Author | : George Pattison |
Publisher | : Oxford University Press |
Total Pages | : 318 |
Release | : 2024-03-14 |
Genre | : Religion |
ISBN | : 0198881568 |
Conversations with Dostoevsky presents a series of fictional conversations taking place between November 2018 and Spring 2019 in the narrator's Glasgow apartment and elsewhere in the city. At the beginning of the conversations, the narrator has been reading Dostoevsky's story A Gentle Spirit, which concludes with a dramatic statement of protest atheism. This statement suggests that love is not possible in a purely mechanical universe in which all living beings are condemned to death and ultimate extinction. The conversations spell out Dostoevsky's response to this view and his advocacy of faith in God, Christ, and immortality. The themes discussed include suicide, truth and lies, guilt, determinism, literature, the Bible, Mary, Christ, Dostoevsky and film, 'the woman question', nationalism, war, the Church, the Jewish question, immortality, and God. In addition to conversations between the narrator and Dostoevsky, we drop in on a dinner party at which Dostoevsky is discussed from various points of view and in another conversation Dostoevsky is joined by the philosopher Vladimir Solovyov to discuss nationalism, the Church, and life.
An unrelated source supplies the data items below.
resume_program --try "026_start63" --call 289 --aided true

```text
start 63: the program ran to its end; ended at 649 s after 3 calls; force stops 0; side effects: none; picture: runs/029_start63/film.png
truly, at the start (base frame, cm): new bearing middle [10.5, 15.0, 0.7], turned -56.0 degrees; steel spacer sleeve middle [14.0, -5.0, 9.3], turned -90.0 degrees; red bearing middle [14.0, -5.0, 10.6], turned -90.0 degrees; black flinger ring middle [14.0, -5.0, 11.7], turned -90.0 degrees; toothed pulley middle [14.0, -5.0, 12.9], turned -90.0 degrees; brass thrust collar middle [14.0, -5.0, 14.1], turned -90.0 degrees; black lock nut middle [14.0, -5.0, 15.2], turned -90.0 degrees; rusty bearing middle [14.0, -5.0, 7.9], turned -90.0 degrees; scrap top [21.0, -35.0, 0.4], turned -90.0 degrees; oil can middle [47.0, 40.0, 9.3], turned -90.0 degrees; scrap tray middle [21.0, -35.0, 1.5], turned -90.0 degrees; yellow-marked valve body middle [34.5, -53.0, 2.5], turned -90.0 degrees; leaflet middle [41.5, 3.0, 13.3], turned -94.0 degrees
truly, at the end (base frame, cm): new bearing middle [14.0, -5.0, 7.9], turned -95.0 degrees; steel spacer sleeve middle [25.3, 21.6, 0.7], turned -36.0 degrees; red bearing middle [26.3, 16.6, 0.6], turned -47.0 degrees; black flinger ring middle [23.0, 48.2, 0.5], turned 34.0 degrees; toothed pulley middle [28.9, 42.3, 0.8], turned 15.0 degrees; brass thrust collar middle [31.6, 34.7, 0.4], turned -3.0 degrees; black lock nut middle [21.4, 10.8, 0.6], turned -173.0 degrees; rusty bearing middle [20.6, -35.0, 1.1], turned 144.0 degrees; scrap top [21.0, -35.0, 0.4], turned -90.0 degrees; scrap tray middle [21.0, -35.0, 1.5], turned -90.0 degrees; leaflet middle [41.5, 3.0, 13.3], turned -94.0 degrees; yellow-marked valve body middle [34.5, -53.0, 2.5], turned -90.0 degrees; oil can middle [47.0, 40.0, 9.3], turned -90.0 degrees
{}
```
We also attend a seminar on 'Dostoevsky, Anti-Semitism, and Nazism', and visit Glasgow's Necropolis on Easter Eve. The conversations in the first part of the volume are accompanied by a series of commentaries in a second part, which contextualize the issues discussed in the conversations with references to his novels, journalism, letters, and notebooks as well as engaging the relevant critical literature.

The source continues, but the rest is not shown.